4.3.2 Power Generation Design Basis
- a. The Reactor Recirculation System shall provide sufficient subcooled water to the core during normal power operation to maintain normal operating temperatures.
- b. The Reactor Recirculation System shall operate over a flow control range of 20 percent to 105 percent flow to allow power variation.
- c. The Reactor Recirculation System shall be designed to minimize maintenance situations that would require core disassembly and fuel removal.
4.3.3 Safety Design Basis
- a. The Reactor Recirculation System, including the recirculation pump trip (RPT) feature, shall be designed so that adequate fuel barrier thermal margin is assured following recirculation pump system malfunctions and postulated transients (such as turbine-generator trip or load rejection).
- b. The Reactor Recirculation System shall be designed so that failure of piping integrity does not compromise the ability of the reactor vessel internals to provide a refloodable volume.
4.3.4 Description The Reactor Recirculation System consists of the two recirculation pump loops external to the reactor vessel which provide the driving flow of water to the reactor vessel jet pumps (see Figures 4.3-1 and 4.3-2a sheets 1, 2, and 3). Each external loop contains one high-capacity motor-driven recirculation pump and two motor-operated gate valves for pump maintenance. Each pump discharge line contains a venturi-type flowmeter nozzle. The recirculation loops are a part of the nuclear system process barrier and are located inside the drywell containment structure.
The jet pumps are reactor vessel internals and their location and mechanical design are discussed in Subsection 3.3, "Reactor Vessel Internals Mechanical Design."
However, certain operational characteristics of the jet pumps are discussed in this subsection. A summary of the characteristics of the Reactor Recirculation System is presented in Tables 4.3-1a and -1b.
4.3-1
BFN-26 The recirculated coolant consists of saturated water from the steam separators and dryers which has been subcooled by incoming feedwater. This water passes down the annulus between the reactor vessel wall and the core shroud. A portion of the coolant exits from the vessel and passes through the two external recirculation loops to become the driving flow for the jet pumps. The two external recirculation loops each discharge high pressure flow into an external manifold from which individual recirculation inlet lines are routed to the jet pump risers within the reactor vessel.

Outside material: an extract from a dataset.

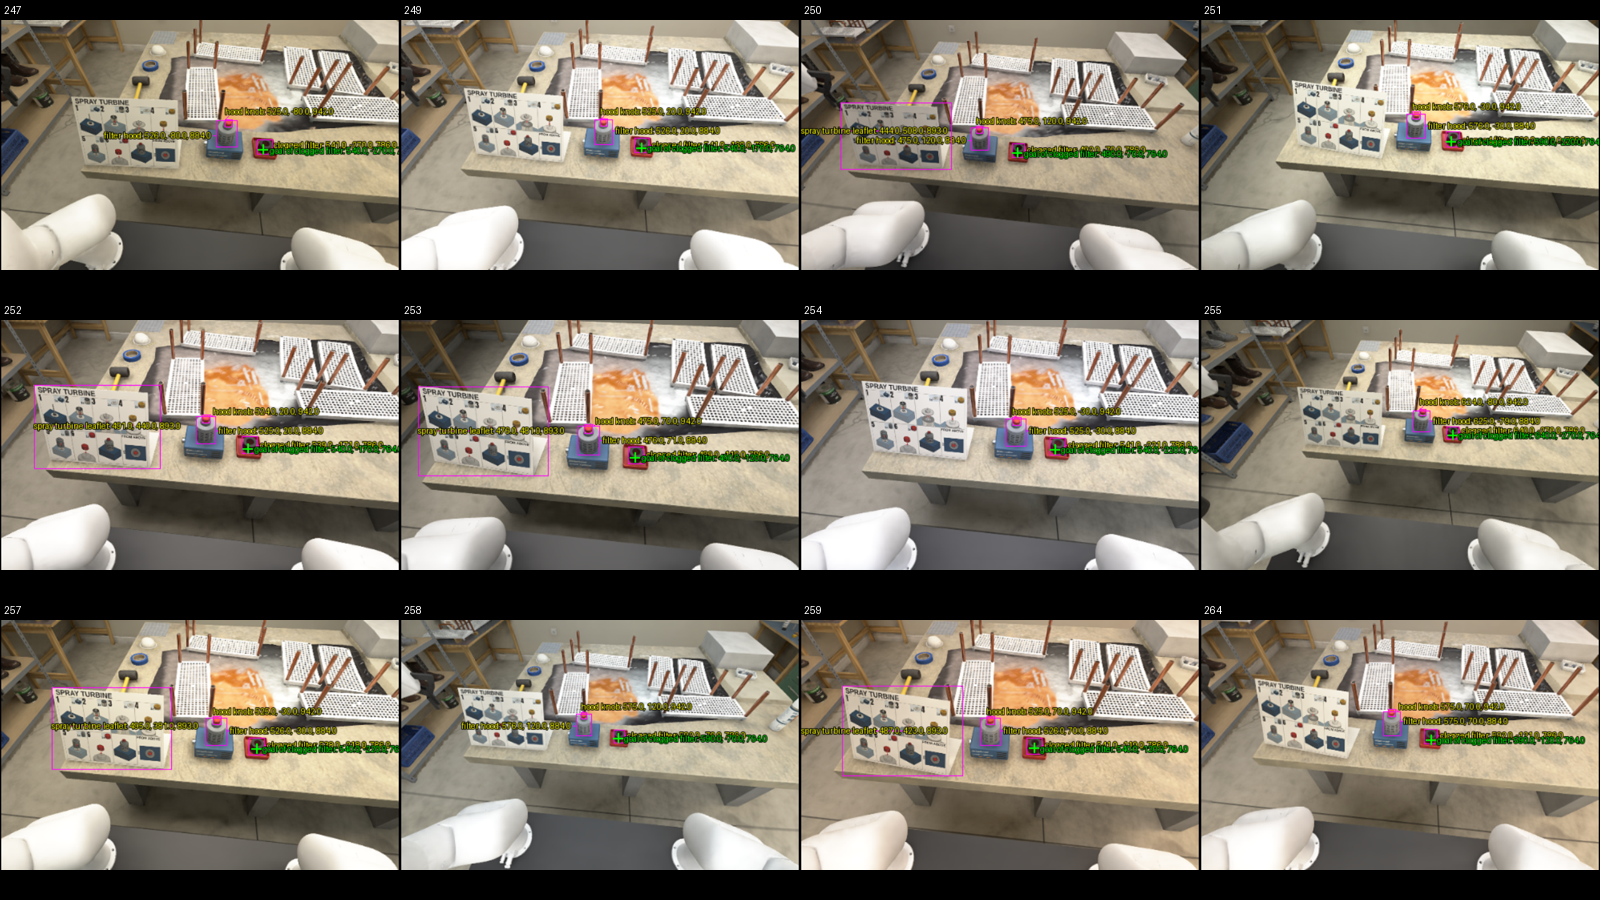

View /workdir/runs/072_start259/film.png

The remaining portion of the coolant mixture in the annulus becomes the driven flow for the jet pumps. This flow enters the jet pumps at the suction inlet and is accelerated by the driving flow. The driving and driven flows are mixed in the jet pump throat section resulting in partial pressure recovery. The balance of recovery is obtained in the jet pump diffusing section (see Figure 4.3-3). The adequacy of the total flow to the core is discussed in Subsection 3.7, "Thermal and Hydraulic Design." Tests have been conducted and documented1 to show that the jet pump design is sound and that jet pump operation is stable and predictable.
The pump is started at slow speed with the discharge valve closed. Pump speed is not increased until after the discharge valve has been opened utilizing the jogging circuit that opens the valve in steps. There is actually a very low probability that a recirculation loop that has been allowed to cool would need to be placed in service again with the nuclear system hot. A valid reason for closing both the pump discharge valve and the suction valve is to prevent leakage out of that portion of the recirculation loop between the valves, e.g., excessive leakage through the pump mechanical seal. A leak of this nature cannot be repaired without shutting the plant down to permit access to the drywell; the nuclear system would in all probability have been cooled prior to repairing the leak.
Since the removal of Reactor Recirculation System valve internals requires unloading of the nuclear fuel, the valves are provided with high-quality back seats and trim to facilitate stem packing renewal without draining the vessel and to provide adequate leak tightness during normal operation.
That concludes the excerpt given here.